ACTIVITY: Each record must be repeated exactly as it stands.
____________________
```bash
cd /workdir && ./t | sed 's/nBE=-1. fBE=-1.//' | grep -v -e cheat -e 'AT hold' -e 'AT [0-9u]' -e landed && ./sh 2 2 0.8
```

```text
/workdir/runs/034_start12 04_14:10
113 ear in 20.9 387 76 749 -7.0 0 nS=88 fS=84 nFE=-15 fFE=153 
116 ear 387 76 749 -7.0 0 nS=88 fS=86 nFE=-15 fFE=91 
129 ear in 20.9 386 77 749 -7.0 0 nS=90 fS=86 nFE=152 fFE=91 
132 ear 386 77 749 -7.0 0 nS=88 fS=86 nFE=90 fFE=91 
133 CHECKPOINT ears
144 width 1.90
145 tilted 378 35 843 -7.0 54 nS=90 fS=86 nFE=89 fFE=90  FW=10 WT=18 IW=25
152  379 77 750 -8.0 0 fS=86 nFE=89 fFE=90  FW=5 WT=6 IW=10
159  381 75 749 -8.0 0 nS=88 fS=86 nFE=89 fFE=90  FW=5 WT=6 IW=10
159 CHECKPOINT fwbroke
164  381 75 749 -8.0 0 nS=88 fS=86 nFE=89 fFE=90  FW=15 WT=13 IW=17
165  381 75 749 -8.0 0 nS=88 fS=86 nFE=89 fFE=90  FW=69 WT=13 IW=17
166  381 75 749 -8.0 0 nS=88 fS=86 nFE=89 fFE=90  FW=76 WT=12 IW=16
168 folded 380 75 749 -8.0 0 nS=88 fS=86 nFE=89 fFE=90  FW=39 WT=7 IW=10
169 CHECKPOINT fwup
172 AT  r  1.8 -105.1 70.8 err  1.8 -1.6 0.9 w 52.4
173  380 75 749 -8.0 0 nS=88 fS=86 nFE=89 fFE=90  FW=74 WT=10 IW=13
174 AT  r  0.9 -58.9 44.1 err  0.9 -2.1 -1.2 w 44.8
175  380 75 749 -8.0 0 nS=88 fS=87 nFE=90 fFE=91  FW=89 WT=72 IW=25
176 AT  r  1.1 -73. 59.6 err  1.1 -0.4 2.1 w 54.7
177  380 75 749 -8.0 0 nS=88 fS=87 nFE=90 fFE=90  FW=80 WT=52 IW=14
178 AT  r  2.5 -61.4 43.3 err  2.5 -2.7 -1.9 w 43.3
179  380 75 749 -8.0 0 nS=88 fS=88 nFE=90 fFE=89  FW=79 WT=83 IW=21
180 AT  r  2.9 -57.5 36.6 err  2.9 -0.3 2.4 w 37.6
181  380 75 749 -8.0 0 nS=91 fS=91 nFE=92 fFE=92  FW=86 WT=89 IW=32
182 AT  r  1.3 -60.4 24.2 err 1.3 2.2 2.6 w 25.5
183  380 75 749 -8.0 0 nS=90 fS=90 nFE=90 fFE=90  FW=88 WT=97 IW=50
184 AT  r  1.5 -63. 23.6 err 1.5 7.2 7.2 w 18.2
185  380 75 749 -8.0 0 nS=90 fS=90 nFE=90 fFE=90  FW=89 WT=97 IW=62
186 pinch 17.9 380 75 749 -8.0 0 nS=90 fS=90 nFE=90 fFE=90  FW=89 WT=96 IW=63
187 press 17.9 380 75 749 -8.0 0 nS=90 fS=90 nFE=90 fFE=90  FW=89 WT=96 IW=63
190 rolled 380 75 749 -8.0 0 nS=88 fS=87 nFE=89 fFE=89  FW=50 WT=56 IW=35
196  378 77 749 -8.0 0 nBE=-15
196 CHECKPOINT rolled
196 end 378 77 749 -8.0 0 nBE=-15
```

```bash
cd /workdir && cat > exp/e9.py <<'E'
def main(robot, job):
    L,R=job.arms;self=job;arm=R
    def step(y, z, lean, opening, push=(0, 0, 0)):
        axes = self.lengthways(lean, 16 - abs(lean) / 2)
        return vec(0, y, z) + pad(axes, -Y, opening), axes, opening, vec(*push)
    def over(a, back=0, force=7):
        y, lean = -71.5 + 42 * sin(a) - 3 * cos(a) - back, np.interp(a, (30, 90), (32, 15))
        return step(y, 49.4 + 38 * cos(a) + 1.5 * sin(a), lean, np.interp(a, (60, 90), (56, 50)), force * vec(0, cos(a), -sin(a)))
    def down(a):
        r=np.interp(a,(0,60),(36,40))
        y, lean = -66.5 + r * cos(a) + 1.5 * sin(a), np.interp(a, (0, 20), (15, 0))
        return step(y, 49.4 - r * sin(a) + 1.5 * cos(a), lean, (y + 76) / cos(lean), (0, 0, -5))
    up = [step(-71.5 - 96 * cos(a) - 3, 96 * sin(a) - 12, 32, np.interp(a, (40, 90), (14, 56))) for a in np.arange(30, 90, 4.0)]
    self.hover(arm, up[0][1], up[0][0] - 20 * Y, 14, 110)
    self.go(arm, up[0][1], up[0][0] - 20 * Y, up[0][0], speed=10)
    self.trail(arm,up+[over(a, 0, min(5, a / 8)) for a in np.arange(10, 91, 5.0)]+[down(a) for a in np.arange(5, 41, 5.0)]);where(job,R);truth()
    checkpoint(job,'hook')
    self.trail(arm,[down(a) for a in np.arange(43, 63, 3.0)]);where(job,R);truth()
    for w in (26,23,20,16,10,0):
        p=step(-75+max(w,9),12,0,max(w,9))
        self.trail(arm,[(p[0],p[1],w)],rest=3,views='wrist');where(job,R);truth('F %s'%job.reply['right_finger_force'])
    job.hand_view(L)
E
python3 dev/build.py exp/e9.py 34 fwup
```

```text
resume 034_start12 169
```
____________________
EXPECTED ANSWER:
```bash
cd /workdir && ./t | sed 's/nBE=-1. fBE=-1.//' | grep -v -e cheat -e 'AT hold' -e 'AT [0-9u]' -e landed && ./sh 2 2 0.8
```

```text
/workdir/runs/034_start12 04_14:10
113 ear in 20.9 387 76 749 -7.0 0 nS=88 fS=84 nFE=-15 fFE=153 
116 ear 387 76 749 -7.0 0 nS=88 fS=86 nFE=-15 fFE=91 
129 ear in 20.9 386 77 749 -7.0 0 nS=90 fS=86 nFE=152 fFE=91 
132 ear 386 77 749 -7.0 0 nS=88 fS=86 nFE=90 fFE=91 
133 CHECKPOINT ears
144 width 1.90
145 tilted 378 35 843 -7.0 54 nS=90 fS=86 nFE=89 fFE=90  FW=10 WT=18 IW=25
152  379 77 750 -8.0 0 fS=86 nFE=89 fFE=90  FW=5 WT=6 IW=10
159  381 75 749 -8.0 0 nS=88 fS=86 nFE=89 fFE=90  FW=5 WT=6 IW=10
159 CHECKPOINT fwbroke
164  381 75 749 -8.0 0 nS=88 fS=86 nFE=89 fFE=90  FW=15 WT=13 IW=17
165  381 75 749 -8.0 0 nS=88 fS=86 nFE=89 fFE=90  FW=69 WT=13 IW=17
166  381 75 749 -8.0 0 nS=88 fS=86 nFE=89 fFE=90  FW=76 WT=12 IW=16
168 folded 380 75 749 -8.0 0 nS=88 fS=86 nFE=89 fFE=90  FW=39 WT=7 IW=10
169 CHECKPOINT fwup
172 AT  r  1.8 -105.1 70.8 err  1.8 -1.6 0.9 w 52.4
173  380 75 749 -8.0 0 nS=88 fS=86 nFE=89 fFE=90  FW=74 WT=10 IW=13
174 AT  r  0.9 -58.9 44.1 err  0.9 -2.1 -1.2 w 44.8
175  380 75 749 -8.0 0 nS=88 fS=87 nFE=90 fFE=91  FW=89 WT=72 IW=25
176 AT  r  1.1 -73. 59.6 err  1.1 -0.4 2.1 w 54.7
177  380 75 749 -8.0 0 nS=88 fS=87 nFE=90 fFE=90  FW=80 WT=52 IW=14
178 AT  r  2.5 -61.4 43.3 err  2.5 -2.7 -1.9 w 43.3
179  380 75 749 -8.0 0 nS=88 fS=88 nFE=90 fFE=89  FW=79 WT=83 IW=21
180 AT  r  2.9 -57.5 36.6 err  2.9 -0.3 2.4 w 37.6
181  380 75 749 -8.0 0 nS=91 fS=91 nFE=92 fFE=92  FW=86 WT=89 IW=32
182 AT  r  1.3 -60.4 24.2 err 1.3 2.2 2.6 w 25.5
183  380 75 749 -8.0 0 nS=90 fS=90 nFE=90 fFE=90  FW=88 WT=97 IW=50
184 AT  r  1.5 -63. 23.6 err 1.5 7.2 7.2 w 18.2
185  380 75 749 -8.0 0 nS=90 fS=90 nFE=90 fFE=90  FW=89 WT=97 IW=62
186 pinch 17.9 380 75 749 -8.0 0 nS=90 fS=90 nFE=90 fFE=90  FW=89 WT=96 IW=63
187 press 17.9 380 75 749 -8.0 0 nS=90 fS=90 nFE=90 fFE=90  FW=89 WT=96 IW=63
190 rolled 380 75 749 -8.0 0 nS=88 fS=87 nFE=89 fFE=89  FW=50 WT=56 IW=35
196  378 77 749 -8.0 0 nBE=-15
196 CHECKPOINT rolled
196 end 378 77 749 -8.0 0 nBE=-15
```

```bash
cd /workdir && cat > exp/e9.py <<'E'
def main(robot, job):
    L,R=job.arms;self=job;arm=R
    def step(y, z, lean, opening, push=(0, 0, 0)):
        axes = self.lengthways(lean, 16 - abs(lean) / 2)
        return vec(0, y, z) + pad(axes, -Y, opening), axes, opening, vec(*push)
    def over(a, back=0, force=7):
        y, lean = -71.5 + 42 * sin(a) - 3 * cos(a) - back, np.interp(a, (30, 90), (32, 15))
        return step(y, 49.4 + 38 * cos(a) + 1.5 * sin(a), lean, np.interp(a, (60, 90), (56, 50)), force * vec(0, cos(a), -sin(a)))
    def down(a):
        r=np.interp(a,(0,60),(36,40))
        y, lean = -66.5 + r * cos(a) + 1.5 * sin(a), np.interp(a, (0, 20), (15, 0))
        return step(y, 49.4 - r * sin(a) + 1.5 * cos(a), lean, (y + 76) / cos(lean), (0, 0, -5))
    up = [step(-71.5 - 96 * cos(a) - 3, 96 * sin(a) - 12, 32, np.interp(a, (40, 90), (14, 56))) for a in np.arange(30, 90, 4.0)]
    self.hover(arm, up[0][1], up[0][0] - 20 * Y, 14, 110)
    self.go(arm, up[0][1], up[0][0] - 20 * Y, up[0][0], speed=10)
    self.trail(arm,up+[over(a, 0, min(5, a / 8)) for a in np.arange(10, 91, 5.0)]+[down(a) for a in np.arange(5, 41, 5.0)]);where(job,R);truth()
    checkpoint(job,'hook')
    self.trail(arm,[down(a) for a in np.arange(43, 63, 3.0)]);where(job,R);truth()
    for w in (26,23,20,16,10,0):
        p=step(-75+max(w,9),12,0,max(w,9))
        self.trail(arm,[(p[0],p[1],w)],rest=3,views='wrist');where(job,R);truth('F %s'%job.reply['right_finger_force'])
    job.hand_view(L)
E
python3 dev/build.py exp/e9.py 34 fwup
```

```text
resume 034_start12 169
```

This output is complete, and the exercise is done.